To further clarify and press the point the author compares "the word spoken through angels", the Law of Moses (cf.Acts 7:38,53; Gal.3:19), and "so great a salvation", the message of Christ which they had heard (v.1,3). "The word spoken through angels" proved  steadfast by virtue of the fact that those who transgressed or disobeyed that law received their just reward, or punishment. Such people died "without compassion" (10:28) since they were deserving of such punishment. The recipients of the book were well aware of the steadfastness of the Law and the just punishment for those who would disobey it. The author then asks, "how shall we escape, if we neglect so great a salvation?" In other words,  since Jesus is so superior to the messenger of the Old  Law, there can be no doubt His message will also prove steadfast and render punishments greater than those for the Old Law. If there was no escape from punishment under the Old Law then surely there will be no escape under the Law of Christ. Indeed, "how shall we escape"? There is great  danger in neglecting the Law of Christ.

Jesus Is The Perfect Representative Of Man (2:5-18)
The subject left off in chapter one verse 14, showing the superiority of Jesus, is now resumed. The author first shows the lowliness and dignity of man in general (v.5-8) by referring to Psalms 8:4-6. In comparison with all God created man is quite small. Yet God is mindful of  us and supplies us with those things we have need of.
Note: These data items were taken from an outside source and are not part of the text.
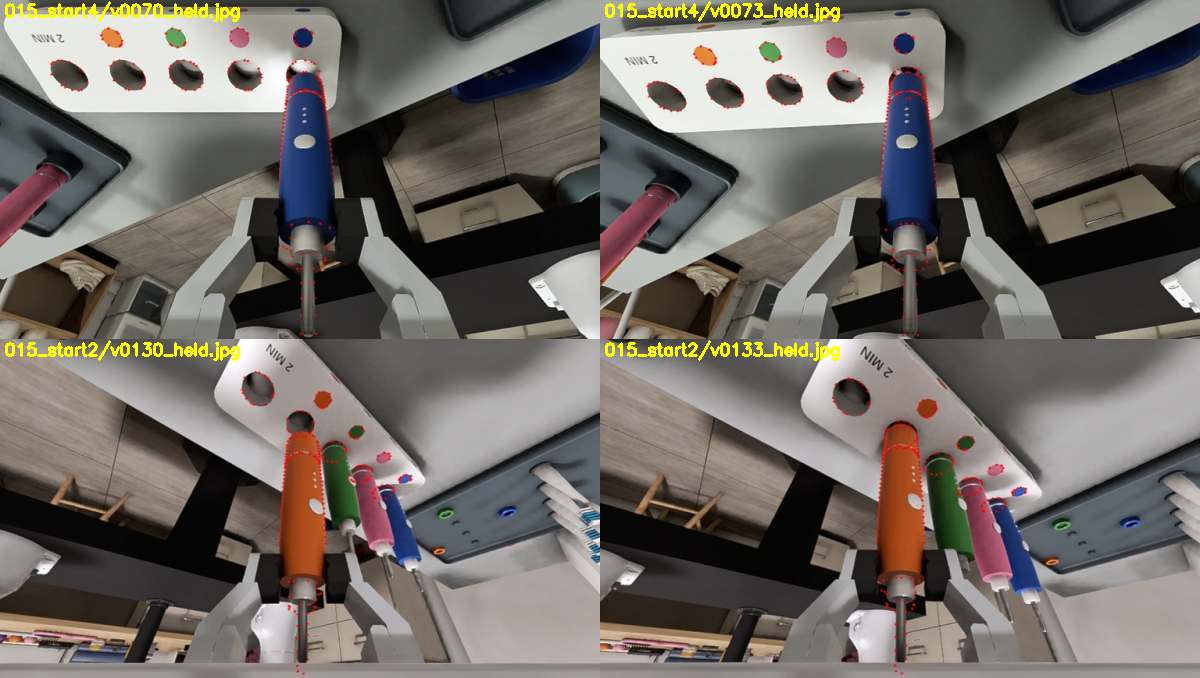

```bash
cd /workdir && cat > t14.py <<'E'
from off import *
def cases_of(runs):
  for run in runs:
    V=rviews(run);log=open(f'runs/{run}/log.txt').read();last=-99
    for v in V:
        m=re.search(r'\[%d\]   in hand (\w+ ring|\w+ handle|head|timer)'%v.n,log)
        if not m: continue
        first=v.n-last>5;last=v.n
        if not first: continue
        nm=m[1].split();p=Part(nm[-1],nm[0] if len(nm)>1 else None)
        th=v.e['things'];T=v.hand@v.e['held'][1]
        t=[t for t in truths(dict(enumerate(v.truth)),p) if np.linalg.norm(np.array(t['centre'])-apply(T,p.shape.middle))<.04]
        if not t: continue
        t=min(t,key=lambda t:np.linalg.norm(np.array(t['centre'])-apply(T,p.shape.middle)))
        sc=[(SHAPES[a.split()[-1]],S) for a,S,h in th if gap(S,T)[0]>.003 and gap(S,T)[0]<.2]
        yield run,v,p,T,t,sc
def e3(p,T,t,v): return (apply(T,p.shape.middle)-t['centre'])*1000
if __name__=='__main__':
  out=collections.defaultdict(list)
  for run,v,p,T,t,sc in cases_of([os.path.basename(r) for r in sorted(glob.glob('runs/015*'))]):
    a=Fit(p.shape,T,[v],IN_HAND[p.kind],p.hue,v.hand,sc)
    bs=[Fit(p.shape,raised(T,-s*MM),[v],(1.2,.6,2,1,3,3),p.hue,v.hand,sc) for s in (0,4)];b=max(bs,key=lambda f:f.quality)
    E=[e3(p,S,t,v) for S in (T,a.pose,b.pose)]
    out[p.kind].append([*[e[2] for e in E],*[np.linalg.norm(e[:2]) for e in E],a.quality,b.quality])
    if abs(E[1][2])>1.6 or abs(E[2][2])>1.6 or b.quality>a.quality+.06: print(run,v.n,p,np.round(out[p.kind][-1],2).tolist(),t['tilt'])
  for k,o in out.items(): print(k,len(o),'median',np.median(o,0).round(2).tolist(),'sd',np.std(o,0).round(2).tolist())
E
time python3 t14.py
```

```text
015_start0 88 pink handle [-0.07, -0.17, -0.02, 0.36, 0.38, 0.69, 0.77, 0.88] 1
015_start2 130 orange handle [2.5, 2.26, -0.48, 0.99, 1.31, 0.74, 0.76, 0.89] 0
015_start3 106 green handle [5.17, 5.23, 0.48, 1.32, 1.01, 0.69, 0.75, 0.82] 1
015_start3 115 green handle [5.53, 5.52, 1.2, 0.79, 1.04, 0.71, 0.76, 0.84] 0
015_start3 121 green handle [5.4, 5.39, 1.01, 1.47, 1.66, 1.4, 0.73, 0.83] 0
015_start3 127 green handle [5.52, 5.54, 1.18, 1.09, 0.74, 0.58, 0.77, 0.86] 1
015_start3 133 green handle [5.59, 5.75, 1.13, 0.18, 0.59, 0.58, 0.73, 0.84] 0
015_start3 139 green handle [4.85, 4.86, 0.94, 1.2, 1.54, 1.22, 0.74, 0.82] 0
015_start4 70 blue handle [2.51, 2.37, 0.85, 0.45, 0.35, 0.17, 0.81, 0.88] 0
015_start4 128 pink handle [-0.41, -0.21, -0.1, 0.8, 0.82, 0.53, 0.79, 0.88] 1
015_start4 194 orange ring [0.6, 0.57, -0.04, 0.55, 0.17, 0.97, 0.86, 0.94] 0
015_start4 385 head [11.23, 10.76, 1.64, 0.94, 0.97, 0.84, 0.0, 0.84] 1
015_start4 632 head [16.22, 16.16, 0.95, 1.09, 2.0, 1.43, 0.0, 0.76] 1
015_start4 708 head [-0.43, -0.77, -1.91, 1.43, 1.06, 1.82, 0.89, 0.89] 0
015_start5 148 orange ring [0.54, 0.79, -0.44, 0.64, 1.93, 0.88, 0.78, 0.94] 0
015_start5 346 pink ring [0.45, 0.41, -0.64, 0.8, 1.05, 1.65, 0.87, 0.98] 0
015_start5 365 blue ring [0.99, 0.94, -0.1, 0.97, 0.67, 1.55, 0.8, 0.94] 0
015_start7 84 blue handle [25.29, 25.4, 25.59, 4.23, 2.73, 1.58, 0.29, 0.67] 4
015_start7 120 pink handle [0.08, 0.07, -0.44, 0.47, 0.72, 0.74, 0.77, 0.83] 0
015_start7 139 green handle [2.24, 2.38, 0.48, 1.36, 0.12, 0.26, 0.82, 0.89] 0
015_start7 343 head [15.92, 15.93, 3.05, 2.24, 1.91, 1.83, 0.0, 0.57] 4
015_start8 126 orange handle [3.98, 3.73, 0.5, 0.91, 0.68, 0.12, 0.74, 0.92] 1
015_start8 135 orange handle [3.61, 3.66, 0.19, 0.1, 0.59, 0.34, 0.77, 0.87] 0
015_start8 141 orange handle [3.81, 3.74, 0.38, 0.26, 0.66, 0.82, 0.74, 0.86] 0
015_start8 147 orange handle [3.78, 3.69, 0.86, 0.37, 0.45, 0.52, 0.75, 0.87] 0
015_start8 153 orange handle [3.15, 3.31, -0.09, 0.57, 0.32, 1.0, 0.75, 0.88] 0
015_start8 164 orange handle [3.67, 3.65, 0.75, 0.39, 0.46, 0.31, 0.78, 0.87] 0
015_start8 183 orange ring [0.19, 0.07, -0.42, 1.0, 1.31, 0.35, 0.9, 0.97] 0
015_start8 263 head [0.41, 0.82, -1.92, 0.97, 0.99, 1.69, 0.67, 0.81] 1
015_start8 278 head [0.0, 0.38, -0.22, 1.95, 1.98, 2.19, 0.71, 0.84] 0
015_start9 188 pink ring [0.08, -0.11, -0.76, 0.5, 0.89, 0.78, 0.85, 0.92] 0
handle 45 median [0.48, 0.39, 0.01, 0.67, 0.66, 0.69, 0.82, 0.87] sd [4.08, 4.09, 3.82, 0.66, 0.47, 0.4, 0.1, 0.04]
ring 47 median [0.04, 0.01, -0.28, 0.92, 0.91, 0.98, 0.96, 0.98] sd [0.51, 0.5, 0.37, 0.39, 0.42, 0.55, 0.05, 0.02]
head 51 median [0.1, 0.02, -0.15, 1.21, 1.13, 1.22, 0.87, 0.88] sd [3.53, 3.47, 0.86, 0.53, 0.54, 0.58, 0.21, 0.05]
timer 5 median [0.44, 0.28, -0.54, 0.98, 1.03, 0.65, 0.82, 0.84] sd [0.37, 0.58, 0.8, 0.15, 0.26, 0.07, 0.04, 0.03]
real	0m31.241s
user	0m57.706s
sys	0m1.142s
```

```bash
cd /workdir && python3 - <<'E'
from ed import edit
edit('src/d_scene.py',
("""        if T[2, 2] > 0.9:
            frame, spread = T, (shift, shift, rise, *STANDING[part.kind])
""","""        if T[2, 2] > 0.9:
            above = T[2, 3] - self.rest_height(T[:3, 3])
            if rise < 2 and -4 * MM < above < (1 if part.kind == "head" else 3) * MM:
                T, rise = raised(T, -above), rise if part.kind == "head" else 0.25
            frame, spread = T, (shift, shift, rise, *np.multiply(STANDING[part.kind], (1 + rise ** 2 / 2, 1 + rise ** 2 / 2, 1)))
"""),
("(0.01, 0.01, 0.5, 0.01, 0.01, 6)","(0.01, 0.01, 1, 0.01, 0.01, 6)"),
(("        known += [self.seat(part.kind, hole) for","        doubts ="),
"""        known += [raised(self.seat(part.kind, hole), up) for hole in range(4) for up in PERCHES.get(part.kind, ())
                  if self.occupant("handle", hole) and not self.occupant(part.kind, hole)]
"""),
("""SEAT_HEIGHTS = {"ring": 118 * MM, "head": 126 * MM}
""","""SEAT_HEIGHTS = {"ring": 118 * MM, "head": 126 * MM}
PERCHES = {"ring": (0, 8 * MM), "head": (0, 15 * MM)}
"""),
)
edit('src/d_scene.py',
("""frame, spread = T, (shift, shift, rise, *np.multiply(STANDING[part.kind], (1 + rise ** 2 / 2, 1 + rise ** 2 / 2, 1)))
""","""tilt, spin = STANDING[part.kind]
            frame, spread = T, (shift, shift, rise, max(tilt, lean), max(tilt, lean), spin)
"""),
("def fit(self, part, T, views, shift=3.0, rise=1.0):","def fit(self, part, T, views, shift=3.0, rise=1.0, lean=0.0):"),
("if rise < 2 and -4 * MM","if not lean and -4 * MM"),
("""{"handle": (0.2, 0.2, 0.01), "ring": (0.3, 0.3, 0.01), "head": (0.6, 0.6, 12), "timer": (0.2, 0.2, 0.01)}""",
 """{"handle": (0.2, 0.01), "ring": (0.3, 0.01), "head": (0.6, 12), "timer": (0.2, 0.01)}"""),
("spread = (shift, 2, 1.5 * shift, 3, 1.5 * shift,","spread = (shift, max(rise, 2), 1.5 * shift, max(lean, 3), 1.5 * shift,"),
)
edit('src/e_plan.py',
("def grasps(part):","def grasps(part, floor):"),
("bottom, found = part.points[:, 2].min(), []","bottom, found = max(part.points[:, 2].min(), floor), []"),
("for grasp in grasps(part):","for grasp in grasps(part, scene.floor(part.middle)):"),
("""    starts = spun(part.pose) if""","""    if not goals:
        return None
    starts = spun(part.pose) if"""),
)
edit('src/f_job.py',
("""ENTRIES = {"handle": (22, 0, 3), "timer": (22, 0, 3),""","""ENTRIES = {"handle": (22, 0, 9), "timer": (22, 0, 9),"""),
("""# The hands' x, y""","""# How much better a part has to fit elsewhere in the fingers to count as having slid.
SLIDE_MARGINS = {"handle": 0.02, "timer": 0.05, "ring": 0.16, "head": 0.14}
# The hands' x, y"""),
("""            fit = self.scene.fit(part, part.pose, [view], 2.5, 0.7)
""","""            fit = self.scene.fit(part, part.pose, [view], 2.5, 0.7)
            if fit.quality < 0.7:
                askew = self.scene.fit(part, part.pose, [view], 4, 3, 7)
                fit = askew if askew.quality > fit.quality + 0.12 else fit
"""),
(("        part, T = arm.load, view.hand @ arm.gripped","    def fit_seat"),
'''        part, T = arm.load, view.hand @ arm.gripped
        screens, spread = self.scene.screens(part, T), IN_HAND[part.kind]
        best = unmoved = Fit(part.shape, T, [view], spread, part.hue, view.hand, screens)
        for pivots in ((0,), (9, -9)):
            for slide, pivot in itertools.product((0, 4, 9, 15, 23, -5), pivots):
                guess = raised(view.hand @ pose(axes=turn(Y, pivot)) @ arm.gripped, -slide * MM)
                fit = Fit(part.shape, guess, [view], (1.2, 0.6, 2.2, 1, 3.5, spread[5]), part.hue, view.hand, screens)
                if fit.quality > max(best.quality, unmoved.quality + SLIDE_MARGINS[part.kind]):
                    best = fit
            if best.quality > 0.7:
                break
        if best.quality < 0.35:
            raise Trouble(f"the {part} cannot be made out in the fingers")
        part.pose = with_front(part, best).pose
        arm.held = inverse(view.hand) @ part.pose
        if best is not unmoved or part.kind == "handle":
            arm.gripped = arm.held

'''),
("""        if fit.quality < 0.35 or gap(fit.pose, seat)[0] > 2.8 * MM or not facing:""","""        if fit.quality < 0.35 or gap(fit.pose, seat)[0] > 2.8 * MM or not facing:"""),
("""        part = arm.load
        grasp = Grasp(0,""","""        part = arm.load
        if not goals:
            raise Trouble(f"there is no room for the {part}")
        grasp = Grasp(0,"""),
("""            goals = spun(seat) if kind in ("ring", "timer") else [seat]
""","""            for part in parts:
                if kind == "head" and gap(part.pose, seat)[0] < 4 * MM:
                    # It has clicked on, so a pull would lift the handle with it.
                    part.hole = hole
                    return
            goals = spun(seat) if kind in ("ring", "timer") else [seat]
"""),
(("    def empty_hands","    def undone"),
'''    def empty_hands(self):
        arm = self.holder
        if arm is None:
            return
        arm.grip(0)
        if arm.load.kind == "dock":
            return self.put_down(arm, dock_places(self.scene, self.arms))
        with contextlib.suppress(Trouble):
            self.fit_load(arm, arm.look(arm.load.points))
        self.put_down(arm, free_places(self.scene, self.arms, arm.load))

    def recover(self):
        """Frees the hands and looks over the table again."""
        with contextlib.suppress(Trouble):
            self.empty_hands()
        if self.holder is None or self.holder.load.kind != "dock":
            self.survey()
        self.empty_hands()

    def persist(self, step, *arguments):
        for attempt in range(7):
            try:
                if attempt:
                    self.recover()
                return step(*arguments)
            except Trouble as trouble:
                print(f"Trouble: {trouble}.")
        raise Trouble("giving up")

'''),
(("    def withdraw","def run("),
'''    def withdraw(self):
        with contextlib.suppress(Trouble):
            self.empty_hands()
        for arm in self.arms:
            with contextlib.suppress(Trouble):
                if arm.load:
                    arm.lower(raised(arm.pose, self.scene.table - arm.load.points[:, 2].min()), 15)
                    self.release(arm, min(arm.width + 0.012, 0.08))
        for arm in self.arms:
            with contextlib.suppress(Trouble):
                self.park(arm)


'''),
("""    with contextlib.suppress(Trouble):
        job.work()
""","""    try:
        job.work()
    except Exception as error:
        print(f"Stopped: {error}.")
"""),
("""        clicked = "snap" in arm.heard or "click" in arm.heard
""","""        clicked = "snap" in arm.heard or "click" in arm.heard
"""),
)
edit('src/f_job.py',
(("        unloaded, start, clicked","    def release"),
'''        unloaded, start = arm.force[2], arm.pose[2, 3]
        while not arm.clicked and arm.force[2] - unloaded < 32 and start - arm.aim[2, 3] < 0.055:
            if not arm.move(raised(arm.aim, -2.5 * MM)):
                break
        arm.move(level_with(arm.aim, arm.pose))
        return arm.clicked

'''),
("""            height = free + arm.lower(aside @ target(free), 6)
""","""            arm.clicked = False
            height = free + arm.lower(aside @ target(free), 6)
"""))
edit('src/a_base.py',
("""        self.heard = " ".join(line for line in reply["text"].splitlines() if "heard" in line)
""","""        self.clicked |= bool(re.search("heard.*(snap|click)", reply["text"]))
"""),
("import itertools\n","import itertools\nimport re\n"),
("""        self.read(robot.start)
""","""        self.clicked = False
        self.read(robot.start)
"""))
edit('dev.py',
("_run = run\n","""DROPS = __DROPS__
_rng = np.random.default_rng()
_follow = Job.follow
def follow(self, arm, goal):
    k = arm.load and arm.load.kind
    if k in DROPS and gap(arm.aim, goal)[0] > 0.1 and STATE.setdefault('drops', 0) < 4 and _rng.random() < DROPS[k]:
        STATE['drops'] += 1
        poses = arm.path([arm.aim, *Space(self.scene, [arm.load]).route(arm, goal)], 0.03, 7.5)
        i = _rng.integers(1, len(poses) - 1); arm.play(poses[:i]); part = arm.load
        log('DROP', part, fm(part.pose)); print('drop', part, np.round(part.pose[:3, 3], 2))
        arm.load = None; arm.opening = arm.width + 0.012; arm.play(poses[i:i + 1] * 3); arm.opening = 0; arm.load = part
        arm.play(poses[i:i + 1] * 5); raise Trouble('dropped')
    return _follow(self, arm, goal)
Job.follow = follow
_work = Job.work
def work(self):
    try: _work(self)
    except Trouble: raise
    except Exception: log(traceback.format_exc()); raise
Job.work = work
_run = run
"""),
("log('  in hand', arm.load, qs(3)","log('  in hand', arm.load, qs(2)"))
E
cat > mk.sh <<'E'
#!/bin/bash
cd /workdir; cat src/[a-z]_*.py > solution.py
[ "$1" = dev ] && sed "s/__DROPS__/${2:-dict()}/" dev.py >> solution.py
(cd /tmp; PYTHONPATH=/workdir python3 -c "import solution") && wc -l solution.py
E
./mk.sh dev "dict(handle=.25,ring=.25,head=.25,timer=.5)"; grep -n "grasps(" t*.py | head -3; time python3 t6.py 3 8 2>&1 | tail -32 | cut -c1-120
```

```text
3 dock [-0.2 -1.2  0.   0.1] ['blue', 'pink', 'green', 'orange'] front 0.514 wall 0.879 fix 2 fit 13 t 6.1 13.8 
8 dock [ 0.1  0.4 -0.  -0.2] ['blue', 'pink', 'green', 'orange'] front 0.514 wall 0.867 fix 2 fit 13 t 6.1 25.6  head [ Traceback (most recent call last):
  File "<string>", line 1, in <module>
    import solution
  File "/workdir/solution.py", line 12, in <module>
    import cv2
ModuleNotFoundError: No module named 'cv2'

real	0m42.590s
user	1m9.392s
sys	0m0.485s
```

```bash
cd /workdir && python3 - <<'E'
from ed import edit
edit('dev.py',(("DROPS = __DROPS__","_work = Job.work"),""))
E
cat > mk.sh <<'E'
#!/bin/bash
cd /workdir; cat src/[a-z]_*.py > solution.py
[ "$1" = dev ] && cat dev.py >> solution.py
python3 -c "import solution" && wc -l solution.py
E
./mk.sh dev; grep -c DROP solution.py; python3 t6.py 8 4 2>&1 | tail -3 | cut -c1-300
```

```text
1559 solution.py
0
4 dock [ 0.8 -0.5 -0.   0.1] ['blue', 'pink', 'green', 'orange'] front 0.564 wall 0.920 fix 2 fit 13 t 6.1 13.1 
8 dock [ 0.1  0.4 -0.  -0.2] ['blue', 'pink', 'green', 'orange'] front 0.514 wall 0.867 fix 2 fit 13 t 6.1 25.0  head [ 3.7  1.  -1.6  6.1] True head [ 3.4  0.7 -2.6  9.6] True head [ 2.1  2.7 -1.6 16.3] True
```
As far as rank is concerned, man is "a little lower than the angels." God crowned man with glory and honor and put him in a position of authority over all that He had created (cf.Gen.1:26). "But now we see not yet all things subjected to him." When man sinned in the Garden of Eden  (cf.Gen.3) he lost the glory and honor God had crowned him with and he lost authority over some things previously subjected to him. Death, for example, was no longer subject to man (cf.1 Cor.15:21,22).

Even though Jesus was above angels in rank (1:4-14), He humbled Himself and became a man (Phil.2:5-8), one "a little lower than the angels" (2:7,9). Why would Jesus for a time become lower than angels? First, to restore man to his former glory (v.9-13). He suffered a death crowned with glory and honor for every man (v.9). By such He is able to bring "many sons unto glory" (v.10). He was also made perfect, wholly fitted, to be our author, or leader, in salvation (v.10; cf.5:7-9). Since He became a man like you and me, He is one of us and therefore calls  us brethren (v.11-13). As His brethren we shall be  glorified with Him  (cf.Rom.8:16,17). Jesus became a man so he could restore man with the glory and honor he lost in  the Garden of Eden (see also Rom.8:29,30). Second, to destroy the power of Satan, redeeming man from the bondage of death (v.14-16). When man sinned in the Garden of Eden  he lost power over death. Jesus became flesh and blood like you and me so He could, through the death on the  cross, "bring to nought him that had the power of  death...the devil" (v.14). When Jesus died on the cross and was resurrected from the dead on the third day, He  conquered over death and Satan (see Gen.3:15; Matt.16:18;  1 Cor.15:21,22). By this triumph over death He was able to deliver us from the bondage of death (v.15;  cf.Jn.8:31-36). What man lost in the Garden of Eden Jesus regained at Calvary. Jesus lowered Himself to become a man to help men. He did not lower Himself to help angels (v.16). Third, to become qualified to be man's High Priest before God (v.17,18). When Jesus lowered Himself to become a man He became "in all unto his brethren" (v.17). This was necessary so He could become a  "merciful and faithful High Priest." To be merciful is to be compassionate or sympathetic. By experiencing the infirmities and trials of life He was able to feel the
necessity of being faithful in the office of High Priest which involves two responsibilities: offering sacrifices and making intercession. Jesus had to  become a man so He might sympathize with us and so He might be faithful to the great trust committed to Him to be our High Priest. Indeed He has been faithful in offering THE atoning sacrifice for all men.